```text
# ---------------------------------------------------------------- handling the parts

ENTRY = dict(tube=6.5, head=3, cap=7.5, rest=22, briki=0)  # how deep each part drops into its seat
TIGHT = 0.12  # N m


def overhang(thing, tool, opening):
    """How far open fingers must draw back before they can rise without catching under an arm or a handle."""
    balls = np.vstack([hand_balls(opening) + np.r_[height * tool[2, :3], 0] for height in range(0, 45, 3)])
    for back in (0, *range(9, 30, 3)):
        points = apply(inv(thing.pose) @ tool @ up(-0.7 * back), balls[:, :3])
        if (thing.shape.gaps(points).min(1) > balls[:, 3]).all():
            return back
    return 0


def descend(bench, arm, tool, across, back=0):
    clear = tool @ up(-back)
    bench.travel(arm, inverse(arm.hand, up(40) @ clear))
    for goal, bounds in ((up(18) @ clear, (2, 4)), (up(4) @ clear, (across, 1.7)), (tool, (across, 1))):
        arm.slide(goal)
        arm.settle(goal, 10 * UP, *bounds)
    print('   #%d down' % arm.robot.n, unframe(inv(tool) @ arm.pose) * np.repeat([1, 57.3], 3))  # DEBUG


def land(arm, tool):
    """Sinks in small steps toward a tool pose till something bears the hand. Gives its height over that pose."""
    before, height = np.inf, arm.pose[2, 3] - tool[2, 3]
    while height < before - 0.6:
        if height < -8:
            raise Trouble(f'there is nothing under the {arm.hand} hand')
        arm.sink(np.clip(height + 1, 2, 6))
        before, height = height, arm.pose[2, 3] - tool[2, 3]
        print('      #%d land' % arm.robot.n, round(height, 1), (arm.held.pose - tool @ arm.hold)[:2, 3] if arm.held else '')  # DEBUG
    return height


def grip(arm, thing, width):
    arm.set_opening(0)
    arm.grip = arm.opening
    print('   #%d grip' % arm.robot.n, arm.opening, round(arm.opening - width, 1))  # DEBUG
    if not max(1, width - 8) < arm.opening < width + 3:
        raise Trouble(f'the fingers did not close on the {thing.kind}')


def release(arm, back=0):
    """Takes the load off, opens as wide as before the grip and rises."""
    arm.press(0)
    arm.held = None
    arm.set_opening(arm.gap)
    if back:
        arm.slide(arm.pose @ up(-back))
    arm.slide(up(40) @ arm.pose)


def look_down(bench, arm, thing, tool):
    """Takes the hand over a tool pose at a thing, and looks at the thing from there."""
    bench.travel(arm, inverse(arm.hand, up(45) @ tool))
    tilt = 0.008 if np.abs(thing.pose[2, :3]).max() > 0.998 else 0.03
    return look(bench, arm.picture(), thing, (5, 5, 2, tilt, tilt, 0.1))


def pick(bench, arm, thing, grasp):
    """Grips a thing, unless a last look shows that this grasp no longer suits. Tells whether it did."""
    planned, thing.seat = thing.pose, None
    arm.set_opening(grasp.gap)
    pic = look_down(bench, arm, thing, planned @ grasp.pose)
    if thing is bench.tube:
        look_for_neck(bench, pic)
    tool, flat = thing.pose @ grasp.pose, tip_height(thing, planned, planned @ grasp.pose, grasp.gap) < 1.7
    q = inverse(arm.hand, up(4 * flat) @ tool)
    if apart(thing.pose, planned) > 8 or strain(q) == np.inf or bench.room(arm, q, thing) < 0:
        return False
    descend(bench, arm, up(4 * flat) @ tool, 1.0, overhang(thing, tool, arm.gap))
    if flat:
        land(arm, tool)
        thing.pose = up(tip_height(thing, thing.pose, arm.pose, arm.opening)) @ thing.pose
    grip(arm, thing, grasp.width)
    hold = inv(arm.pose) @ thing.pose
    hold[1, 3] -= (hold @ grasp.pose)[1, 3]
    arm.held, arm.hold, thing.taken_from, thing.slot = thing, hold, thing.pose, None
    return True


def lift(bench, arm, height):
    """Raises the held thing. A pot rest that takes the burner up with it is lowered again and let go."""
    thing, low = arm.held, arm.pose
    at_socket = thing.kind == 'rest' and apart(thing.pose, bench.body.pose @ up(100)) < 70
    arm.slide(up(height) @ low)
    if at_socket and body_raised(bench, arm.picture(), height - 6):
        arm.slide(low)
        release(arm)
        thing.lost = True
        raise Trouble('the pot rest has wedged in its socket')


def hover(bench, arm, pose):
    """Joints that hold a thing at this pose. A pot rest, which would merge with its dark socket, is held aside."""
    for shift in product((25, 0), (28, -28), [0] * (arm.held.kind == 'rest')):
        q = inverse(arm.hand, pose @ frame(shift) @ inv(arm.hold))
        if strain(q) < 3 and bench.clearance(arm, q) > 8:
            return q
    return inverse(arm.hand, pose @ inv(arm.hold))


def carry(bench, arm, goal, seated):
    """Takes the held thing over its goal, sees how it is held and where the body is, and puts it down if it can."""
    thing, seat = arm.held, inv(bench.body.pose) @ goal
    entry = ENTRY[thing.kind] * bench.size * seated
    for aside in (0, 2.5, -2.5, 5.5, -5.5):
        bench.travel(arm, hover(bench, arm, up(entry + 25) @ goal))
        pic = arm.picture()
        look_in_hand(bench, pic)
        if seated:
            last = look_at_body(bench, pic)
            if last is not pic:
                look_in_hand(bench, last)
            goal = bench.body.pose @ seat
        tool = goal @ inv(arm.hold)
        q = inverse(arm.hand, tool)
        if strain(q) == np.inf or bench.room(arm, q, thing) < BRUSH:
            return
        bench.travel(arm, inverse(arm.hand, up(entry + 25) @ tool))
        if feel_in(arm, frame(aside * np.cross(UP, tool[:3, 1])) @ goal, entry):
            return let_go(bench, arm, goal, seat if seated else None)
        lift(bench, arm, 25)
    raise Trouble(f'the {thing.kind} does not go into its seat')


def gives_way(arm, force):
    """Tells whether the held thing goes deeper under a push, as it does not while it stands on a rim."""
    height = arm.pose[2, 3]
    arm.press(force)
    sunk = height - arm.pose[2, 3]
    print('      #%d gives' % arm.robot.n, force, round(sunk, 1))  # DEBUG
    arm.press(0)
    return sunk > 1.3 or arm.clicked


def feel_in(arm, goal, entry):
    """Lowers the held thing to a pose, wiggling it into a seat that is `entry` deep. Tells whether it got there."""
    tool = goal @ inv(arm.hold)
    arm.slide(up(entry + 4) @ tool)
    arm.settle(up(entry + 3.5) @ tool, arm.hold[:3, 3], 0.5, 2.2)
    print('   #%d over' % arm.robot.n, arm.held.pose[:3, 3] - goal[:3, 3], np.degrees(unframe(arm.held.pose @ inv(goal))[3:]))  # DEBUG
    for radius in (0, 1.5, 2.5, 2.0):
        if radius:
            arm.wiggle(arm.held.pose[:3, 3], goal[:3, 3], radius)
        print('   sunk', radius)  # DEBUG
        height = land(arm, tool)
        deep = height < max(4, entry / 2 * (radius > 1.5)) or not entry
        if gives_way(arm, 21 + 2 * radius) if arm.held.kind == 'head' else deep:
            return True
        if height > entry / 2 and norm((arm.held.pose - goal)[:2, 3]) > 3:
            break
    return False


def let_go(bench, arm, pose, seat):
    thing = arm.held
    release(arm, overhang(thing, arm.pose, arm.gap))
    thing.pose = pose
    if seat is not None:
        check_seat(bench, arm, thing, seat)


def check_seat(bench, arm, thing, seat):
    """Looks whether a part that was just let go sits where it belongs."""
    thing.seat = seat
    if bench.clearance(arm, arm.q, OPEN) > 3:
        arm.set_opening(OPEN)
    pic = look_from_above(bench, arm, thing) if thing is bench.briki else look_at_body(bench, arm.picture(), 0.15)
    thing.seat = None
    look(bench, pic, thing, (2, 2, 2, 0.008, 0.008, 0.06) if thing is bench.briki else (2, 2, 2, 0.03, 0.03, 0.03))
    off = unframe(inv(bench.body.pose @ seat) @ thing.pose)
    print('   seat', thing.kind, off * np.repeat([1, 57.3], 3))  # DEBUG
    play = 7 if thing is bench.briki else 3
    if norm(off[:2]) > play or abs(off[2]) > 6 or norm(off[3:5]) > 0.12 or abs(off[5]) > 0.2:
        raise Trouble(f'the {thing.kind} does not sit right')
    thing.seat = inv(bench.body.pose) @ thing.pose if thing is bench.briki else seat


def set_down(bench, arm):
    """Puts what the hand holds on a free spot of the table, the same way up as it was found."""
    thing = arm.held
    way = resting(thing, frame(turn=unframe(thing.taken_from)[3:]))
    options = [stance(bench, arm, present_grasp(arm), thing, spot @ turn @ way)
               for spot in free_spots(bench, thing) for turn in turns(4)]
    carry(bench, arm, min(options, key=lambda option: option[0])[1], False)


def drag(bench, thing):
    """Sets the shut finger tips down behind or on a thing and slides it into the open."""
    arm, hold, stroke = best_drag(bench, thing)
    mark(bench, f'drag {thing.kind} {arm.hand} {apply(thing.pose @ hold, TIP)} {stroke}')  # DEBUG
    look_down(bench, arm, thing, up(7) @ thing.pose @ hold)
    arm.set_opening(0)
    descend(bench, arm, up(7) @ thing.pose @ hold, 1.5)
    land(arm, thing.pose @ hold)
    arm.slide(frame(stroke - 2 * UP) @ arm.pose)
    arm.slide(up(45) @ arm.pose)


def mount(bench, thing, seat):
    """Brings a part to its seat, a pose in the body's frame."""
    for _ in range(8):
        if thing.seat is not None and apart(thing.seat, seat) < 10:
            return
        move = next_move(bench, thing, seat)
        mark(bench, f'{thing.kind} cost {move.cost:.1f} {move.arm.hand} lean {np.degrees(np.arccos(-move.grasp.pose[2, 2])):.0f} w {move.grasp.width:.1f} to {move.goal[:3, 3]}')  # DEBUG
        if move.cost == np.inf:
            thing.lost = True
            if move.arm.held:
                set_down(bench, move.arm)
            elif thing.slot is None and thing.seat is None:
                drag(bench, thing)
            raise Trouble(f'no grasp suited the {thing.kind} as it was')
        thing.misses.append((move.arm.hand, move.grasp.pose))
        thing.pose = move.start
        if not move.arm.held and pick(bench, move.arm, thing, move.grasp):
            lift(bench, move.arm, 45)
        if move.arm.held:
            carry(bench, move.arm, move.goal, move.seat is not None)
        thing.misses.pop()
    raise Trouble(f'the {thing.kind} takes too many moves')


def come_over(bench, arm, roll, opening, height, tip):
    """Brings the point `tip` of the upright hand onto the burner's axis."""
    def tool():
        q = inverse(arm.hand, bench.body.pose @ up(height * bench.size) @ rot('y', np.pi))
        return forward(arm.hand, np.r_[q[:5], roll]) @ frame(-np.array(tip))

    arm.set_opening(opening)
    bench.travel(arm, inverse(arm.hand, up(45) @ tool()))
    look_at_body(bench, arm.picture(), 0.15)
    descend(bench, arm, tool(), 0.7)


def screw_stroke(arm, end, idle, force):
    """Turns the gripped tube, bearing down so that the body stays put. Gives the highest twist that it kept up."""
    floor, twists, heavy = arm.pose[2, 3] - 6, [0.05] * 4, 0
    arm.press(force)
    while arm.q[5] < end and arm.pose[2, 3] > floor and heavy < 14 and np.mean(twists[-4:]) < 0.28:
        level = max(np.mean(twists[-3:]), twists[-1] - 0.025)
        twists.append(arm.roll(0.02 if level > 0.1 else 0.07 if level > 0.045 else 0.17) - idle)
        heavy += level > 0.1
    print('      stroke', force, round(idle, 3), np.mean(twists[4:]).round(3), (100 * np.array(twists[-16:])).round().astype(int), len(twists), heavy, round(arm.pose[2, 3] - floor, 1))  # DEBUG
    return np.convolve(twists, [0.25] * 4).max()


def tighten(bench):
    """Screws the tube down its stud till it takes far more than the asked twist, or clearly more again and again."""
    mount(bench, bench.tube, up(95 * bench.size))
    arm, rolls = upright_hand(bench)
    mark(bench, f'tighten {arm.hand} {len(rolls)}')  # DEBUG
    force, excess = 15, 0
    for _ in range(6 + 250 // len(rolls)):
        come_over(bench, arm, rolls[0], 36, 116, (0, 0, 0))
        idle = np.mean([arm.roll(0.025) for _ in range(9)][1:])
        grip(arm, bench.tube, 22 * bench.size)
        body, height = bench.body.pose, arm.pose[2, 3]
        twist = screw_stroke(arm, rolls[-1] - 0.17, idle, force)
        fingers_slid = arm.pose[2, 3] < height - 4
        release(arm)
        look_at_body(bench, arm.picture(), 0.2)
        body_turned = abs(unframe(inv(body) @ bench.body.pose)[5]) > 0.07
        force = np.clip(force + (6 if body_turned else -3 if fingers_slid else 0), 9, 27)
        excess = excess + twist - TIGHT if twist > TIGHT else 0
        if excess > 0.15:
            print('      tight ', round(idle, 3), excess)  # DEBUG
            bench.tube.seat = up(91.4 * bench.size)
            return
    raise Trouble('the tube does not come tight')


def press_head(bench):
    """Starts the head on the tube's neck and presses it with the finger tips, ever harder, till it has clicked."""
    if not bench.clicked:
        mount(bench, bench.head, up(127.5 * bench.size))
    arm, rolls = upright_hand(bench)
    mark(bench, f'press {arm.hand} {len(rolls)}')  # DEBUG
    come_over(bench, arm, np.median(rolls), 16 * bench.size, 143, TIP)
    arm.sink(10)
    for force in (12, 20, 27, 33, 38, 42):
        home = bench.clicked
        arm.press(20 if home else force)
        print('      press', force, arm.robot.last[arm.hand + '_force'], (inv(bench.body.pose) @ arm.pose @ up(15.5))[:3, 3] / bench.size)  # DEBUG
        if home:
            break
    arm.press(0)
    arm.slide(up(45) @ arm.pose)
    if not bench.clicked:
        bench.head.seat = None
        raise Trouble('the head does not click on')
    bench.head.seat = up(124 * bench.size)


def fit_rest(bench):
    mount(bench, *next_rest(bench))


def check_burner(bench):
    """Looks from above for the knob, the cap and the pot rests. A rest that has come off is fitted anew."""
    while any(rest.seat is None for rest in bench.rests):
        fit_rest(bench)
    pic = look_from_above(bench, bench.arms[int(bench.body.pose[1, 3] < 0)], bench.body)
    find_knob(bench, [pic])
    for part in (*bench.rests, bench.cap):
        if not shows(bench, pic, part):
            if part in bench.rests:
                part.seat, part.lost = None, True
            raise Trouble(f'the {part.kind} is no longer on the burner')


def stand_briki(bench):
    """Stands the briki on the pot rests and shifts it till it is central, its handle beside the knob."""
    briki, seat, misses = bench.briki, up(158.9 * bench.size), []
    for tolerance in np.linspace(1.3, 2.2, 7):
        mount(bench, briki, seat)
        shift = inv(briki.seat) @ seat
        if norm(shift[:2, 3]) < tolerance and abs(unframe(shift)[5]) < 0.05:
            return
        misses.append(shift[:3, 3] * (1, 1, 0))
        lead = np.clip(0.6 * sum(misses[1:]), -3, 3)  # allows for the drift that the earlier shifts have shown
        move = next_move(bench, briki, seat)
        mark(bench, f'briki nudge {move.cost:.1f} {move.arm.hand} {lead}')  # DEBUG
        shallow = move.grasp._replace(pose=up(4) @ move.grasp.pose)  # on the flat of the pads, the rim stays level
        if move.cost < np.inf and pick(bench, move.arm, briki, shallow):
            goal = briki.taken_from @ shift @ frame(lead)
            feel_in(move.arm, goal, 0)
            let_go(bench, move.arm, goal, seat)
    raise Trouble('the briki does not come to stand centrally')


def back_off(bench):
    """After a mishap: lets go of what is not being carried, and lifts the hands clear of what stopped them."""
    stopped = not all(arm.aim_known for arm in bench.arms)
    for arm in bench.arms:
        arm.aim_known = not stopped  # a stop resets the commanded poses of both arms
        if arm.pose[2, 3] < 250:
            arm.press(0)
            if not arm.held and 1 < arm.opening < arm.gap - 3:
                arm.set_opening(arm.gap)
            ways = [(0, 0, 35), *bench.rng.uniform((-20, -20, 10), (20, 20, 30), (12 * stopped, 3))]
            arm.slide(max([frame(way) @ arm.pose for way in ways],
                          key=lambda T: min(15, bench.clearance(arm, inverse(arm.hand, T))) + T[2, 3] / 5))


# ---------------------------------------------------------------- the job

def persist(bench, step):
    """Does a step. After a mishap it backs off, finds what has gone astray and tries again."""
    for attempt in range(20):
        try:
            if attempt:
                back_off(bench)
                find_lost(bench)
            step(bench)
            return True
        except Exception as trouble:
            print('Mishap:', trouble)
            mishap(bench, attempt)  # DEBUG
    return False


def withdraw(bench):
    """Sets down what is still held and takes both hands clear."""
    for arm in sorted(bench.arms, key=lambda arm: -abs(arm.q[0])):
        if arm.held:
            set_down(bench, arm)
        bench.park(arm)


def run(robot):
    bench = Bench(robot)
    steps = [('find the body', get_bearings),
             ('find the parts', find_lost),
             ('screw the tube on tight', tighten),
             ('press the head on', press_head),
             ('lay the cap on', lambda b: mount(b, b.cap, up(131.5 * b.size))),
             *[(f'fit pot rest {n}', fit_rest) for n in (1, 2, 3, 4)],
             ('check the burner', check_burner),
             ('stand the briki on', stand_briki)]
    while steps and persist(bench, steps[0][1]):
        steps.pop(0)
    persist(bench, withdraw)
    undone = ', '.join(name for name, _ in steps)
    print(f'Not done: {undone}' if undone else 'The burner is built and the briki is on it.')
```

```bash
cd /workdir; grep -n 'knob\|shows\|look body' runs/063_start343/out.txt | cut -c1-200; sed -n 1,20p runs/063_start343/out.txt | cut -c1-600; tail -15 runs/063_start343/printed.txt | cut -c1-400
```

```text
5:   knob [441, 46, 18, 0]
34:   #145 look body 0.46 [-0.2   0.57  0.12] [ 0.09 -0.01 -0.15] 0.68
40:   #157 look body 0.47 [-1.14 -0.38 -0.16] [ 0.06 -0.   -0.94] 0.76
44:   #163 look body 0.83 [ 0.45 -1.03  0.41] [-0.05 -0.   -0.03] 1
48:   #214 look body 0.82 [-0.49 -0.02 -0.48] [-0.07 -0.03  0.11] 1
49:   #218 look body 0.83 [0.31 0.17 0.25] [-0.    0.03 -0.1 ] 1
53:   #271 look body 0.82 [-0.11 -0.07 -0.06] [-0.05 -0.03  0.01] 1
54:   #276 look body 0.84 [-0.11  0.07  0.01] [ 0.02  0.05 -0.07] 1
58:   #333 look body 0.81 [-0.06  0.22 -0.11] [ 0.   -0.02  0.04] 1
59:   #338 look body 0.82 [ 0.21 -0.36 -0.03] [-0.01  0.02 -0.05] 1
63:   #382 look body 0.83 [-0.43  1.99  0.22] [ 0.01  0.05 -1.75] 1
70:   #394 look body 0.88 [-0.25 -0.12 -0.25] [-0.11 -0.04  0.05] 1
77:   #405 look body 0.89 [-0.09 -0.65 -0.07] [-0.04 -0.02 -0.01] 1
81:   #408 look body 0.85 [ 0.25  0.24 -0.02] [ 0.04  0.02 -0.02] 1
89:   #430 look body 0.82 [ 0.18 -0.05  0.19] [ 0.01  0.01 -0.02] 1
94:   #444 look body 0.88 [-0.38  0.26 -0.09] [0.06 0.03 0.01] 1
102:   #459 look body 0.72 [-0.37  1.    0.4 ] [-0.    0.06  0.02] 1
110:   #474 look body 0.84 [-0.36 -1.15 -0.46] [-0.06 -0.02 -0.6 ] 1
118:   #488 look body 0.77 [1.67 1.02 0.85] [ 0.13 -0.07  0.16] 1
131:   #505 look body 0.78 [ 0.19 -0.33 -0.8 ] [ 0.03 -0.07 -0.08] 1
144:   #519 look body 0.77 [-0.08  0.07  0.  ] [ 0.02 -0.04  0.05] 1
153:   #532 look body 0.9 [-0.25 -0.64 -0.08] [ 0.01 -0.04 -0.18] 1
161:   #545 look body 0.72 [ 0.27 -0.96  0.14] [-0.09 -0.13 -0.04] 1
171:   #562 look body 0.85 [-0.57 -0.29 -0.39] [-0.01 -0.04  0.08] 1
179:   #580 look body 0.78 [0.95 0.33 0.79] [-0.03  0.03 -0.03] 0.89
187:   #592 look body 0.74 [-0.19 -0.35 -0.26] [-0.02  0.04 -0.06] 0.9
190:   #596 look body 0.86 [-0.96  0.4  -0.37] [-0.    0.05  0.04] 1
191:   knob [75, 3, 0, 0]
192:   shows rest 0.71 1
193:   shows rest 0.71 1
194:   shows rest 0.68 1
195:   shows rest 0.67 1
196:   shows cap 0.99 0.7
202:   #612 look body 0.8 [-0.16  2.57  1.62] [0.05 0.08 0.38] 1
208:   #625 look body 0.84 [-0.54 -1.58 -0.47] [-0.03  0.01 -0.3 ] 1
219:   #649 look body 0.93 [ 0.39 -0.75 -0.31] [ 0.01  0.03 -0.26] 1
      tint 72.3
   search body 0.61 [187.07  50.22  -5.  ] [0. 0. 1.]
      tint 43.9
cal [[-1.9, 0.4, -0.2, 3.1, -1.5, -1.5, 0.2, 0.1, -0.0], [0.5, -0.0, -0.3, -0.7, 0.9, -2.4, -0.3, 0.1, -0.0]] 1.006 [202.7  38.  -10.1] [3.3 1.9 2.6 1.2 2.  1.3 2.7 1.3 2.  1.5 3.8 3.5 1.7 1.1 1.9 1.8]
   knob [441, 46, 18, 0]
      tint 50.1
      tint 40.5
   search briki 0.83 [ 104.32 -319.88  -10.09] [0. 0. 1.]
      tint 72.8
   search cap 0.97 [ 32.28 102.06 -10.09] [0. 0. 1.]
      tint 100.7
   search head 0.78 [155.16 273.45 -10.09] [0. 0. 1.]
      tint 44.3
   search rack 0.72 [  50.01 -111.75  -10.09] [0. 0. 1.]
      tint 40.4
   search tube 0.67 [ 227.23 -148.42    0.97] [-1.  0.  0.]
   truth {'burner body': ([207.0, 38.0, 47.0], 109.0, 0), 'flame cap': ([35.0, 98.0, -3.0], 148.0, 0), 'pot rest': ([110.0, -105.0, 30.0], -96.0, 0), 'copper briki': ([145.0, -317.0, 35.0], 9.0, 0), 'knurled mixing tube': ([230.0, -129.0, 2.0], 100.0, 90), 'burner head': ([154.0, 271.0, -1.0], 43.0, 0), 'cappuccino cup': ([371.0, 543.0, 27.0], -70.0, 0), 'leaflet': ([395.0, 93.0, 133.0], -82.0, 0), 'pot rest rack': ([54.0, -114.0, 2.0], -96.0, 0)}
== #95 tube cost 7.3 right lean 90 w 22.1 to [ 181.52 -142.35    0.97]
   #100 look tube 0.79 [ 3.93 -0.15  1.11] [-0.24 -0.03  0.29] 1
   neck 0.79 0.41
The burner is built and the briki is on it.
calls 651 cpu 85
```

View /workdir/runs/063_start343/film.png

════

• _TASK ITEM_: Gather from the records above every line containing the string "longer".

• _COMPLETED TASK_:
    """Grips a thing, unless a last look shows that this grasp no longer suits. Tells whether it did."""
            raise Trouble(f'the {part.kind} is no longer on the burner')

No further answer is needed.